Одеваюсь. Жду. Слышу, как хлопают двери и гремят замки в камерах этажом выше: это замыкают вернувшуюся из прогулки смену. Потом начинается громыханье ближе — выпускают нашу смену. Вот гремит ключ и в моей камере. Распахивается дверь. Из коридора вторгается в нее свет и приятный сквозняк.
— П-пожалуйте-с… на Невский…
Толстые усы надзирателя, завитые кверху a' la Вильгельм, шевелятся от улыбки, качаются и прыгают, как беличьи хвосты.
Иду по скользкой дорожке линолеума, по узким чугунным галереям и лестницам. У выходной двери из корпуса во двор ждет шеренга уголовных в белых куртках.
— Стать в затылок и не разговаривать! — тонким, раздраженным голосом кричит на них старший надзиратель и, несколько понизив голос, прибавляет длинное непечатное слово.
— Иди трое! — отрывисто бросает он им при моем приближении. Трое товарищей по заключению отделяются от шеренги и идут впереди меня. На спинах и на штанах у них квадратные клейма с инициалами тюрьмы и годом постройки данной казенной амуниции.
— Ступай четверо! — опять команда сзади меня. Оглядываюсь: кивает мне головой сосед по камере, студент Алексеев, и сейчас же между нами вклиниваются четыре товарища в казенной одежде.
Переход из пахучей полутьмы и тесноты камеры в тюремный садик пленяет и изумляет каждый раз обилием света и воздуха, широким каскадом разнообразных звуков. Свежестью и влажным дымком тянет с той стороны, где Нева. Ласково шевелит волосы мягкий ветерок, доносит широко разлившийся рокот и шум города. В кротком вечернем свете купается купол тюремной церкви и верхний этаж нашего мрачного корпуса, кирпично-красного, с высокими, серыми трубами из чугуна.

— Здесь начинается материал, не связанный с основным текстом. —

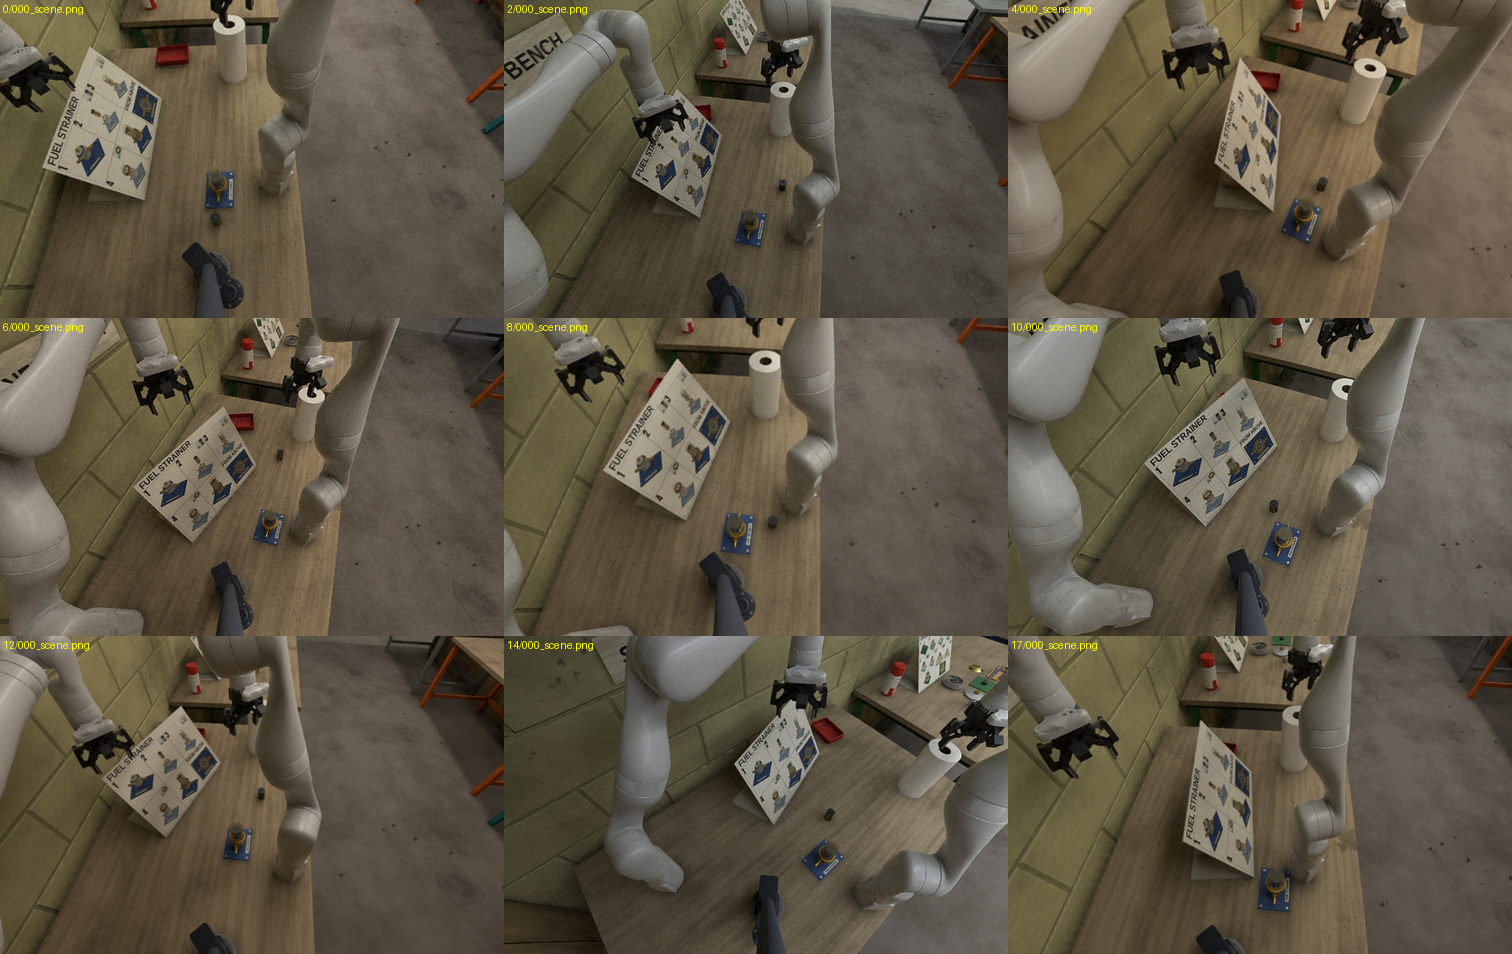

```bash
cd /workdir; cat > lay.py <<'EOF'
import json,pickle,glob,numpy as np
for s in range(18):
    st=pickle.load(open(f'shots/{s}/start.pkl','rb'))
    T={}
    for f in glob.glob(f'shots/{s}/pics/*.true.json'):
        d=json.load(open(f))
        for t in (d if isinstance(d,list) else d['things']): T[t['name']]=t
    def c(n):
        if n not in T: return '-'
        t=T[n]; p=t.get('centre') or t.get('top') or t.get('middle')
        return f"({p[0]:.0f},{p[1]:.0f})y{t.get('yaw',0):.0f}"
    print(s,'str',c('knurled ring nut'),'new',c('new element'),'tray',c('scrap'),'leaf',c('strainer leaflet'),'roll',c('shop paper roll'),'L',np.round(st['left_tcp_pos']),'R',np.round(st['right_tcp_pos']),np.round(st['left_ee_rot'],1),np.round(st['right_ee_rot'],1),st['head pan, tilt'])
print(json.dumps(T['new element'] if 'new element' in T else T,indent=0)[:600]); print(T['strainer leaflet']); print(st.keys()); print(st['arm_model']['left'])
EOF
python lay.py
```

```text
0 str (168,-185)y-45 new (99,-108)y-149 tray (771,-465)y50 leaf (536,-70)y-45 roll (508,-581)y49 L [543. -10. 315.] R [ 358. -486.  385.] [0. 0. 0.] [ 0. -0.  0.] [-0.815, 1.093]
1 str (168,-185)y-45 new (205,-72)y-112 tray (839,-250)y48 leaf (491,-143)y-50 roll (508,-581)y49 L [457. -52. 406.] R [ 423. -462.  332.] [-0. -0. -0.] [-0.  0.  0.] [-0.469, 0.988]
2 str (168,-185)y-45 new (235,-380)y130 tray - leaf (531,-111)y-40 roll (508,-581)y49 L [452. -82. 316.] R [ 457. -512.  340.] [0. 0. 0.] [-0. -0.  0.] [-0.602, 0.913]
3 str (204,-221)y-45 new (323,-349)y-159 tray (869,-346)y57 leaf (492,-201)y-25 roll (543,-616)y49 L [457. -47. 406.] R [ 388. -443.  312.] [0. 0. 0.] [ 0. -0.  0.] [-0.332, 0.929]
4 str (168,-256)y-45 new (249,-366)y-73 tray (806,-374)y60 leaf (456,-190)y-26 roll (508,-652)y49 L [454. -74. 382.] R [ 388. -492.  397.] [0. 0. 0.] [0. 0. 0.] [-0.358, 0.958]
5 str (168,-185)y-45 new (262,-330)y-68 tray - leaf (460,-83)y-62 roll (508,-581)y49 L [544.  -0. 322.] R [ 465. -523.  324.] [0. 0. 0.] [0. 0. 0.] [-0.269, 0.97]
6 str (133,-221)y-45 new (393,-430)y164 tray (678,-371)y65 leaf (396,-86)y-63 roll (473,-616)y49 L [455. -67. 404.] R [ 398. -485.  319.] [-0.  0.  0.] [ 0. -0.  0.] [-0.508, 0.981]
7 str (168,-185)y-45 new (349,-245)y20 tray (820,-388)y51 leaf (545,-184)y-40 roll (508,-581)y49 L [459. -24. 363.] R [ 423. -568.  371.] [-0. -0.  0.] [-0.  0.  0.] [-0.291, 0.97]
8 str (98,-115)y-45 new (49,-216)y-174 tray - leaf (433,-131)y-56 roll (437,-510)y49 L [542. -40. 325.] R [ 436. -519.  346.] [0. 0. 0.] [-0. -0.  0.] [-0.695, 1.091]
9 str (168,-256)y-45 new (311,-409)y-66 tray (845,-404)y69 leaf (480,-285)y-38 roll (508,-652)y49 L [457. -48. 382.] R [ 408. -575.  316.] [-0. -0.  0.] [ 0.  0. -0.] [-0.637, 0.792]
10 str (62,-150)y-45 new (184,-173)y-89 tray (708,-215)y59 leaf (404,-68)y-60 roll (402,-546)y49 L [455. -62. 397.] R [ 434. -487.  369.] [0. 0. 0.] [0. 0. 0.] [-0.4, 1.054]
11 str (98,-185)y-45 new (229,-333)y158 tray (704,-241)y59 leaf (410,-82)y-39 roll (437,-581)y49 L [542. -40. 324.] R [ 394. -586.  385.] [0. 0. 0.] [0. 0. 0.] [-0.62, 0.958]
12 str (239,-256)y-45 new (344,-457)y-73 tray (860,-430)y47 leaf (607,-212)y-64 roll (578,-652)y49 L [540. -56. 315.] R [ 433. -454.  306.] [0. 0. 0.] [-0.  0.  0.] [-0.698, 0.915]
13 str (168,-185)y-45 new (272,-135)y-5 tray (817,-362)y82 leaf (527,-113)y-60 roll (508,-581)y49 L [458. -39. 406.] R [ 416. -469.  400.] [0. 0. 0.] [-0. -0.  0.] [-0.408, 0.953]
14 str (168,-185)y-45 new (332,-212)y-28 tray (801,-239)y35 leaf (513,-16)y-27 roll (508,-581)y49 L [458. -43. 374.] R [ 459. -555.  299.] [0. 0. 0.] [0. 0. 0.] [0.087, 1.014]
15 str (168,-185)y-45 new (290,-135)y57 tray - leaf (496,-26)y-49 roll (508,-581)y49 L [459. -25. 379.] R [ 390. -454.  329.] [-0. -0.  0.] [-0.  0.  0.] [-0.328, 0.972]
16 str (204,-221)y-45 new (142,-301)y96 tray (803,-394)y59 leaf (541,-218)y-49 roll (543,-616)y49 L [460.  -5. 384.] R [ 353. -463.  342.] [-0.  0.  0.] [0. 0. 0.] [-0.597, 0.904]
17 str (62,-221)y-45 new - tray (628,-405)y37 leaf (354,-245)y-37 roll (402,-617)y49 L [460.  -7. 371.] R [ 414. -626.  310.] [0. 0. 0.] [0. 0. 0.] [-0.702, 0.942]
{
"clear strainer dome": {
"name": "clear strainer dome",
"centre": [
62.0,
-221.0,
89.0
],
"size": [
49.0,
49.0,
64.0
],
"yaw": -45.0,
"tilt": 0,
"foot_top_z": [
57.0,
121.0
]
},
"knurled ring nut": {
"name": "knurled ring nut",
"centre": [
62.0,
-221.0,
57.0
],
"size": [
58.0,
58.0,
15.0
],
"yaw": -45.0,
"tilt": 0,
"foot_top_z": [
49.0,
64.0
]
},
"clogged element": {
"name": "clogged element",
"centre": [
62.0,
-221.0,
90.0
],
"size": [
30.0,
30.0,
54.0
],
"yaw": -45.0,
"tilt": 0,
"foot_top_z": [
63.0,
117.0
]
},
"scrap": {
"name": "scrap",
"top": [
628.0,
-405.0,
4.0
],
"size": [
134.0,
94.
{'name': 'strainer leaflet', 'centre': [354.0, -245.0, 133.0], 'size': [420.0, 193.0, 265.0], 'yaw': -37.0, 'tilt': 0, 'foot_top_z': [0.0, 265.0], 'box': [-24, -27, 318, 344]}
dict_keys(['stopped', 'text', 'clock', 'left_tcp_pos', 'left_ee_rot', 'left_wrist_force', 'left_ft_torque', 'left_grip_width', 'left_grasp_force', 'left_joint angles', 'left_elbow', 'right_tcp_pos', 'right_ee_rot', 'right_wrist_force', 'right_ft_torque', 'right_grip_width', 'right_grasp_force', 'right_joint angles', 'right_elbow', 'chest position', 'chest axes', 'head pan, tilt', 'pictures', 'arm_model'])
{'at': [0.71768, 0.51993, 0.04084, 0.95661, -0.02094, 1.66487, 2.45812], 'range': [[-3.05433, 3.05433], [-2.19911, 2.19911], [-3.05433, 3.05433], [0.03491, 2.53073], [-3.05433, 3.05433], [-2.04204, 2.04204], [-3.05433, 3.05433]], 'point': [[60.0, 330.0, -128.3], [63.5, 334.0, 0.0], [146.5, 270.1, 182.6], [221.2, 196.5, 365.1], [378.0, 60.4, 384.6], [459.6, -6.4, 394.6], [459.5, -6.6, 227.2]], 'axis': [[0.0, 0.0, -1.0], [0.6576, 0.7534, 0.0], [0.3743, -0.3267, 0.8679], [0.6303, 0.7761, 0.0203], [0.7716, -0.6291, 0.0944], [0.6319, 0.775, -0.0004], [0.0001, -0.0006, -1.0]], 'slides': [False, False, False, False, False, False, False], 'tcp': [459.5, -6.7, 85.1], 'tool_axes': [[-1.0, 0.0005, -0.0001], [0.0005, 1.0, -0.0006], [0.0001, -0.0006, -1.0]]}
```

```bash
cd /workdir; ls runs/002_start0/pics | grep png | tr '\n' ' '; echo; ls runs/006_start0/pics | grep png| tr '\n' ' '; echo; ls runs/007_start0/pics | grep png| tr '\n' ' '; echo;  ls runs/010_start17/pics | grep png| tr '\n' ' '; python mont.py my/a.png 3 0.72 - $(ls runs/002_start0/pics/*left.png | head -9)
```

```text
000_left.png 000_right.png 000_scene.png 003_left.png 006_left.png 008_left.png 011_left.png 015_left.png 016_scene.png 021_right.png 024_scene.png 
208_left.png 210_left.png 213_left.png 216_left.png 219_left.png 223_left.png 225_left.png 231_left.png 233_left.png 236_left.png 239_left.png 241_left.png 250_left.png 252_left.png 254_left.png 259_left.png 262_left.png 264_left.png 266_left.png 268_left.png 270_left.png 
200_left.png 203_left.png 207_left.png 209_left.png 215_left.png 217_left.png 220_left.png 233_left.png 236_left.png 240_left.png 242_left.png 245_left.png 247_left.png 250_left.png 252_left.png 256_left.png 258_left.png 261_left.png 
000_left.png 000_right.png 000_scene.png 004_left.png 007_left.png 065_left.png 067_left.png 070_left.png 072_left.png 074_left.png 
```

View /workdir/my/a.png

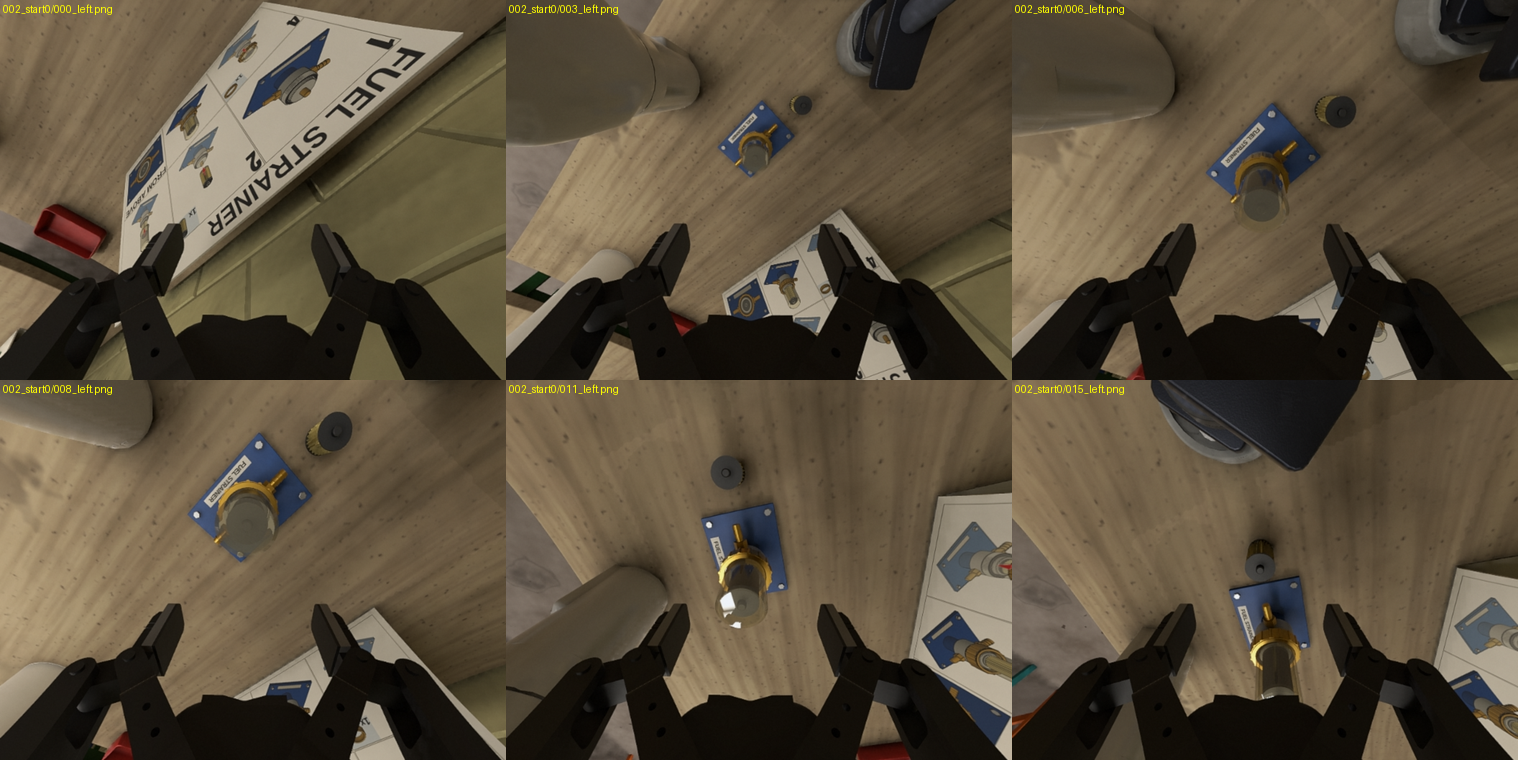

Пятиэтажный, с длинными рядами одинаковых квадратных дыр, забитых железными решетками, он охватил двумя крылами маленький садик и прижал его в угол к высокой кирпичной ограде. Мы гуськом шагаем друг за другом по узкой панели. Она описывает правильную окружность вокруг десятка жиденьких березок и кленов, двух-трех кустов сирени, — и пестро наше зыбкое кольцо: политические — в «вольном» платье, в пиджаках, блузах и рубахах всех цветов за исключением лишь красного: он не допускается в тюрьме, — и между политиками, как странные белые птицы, уголовные — в грязных холщовых куртках и штанах, по три, по четыре человека. Враги существующего политического и общественного строя намеренно разъединены и разжижены его неизбежными питомцами и прочными сожителями.
Кружимся по узким плитам панели. Арестантские ноги отшлифовали их под мрамор. Подошва скользит по ним, приходится балансировать. Шагаем поспешно, деловито, молча. Времени немного, надо пользоваться драгоценной возможностью двигаться полным шагом.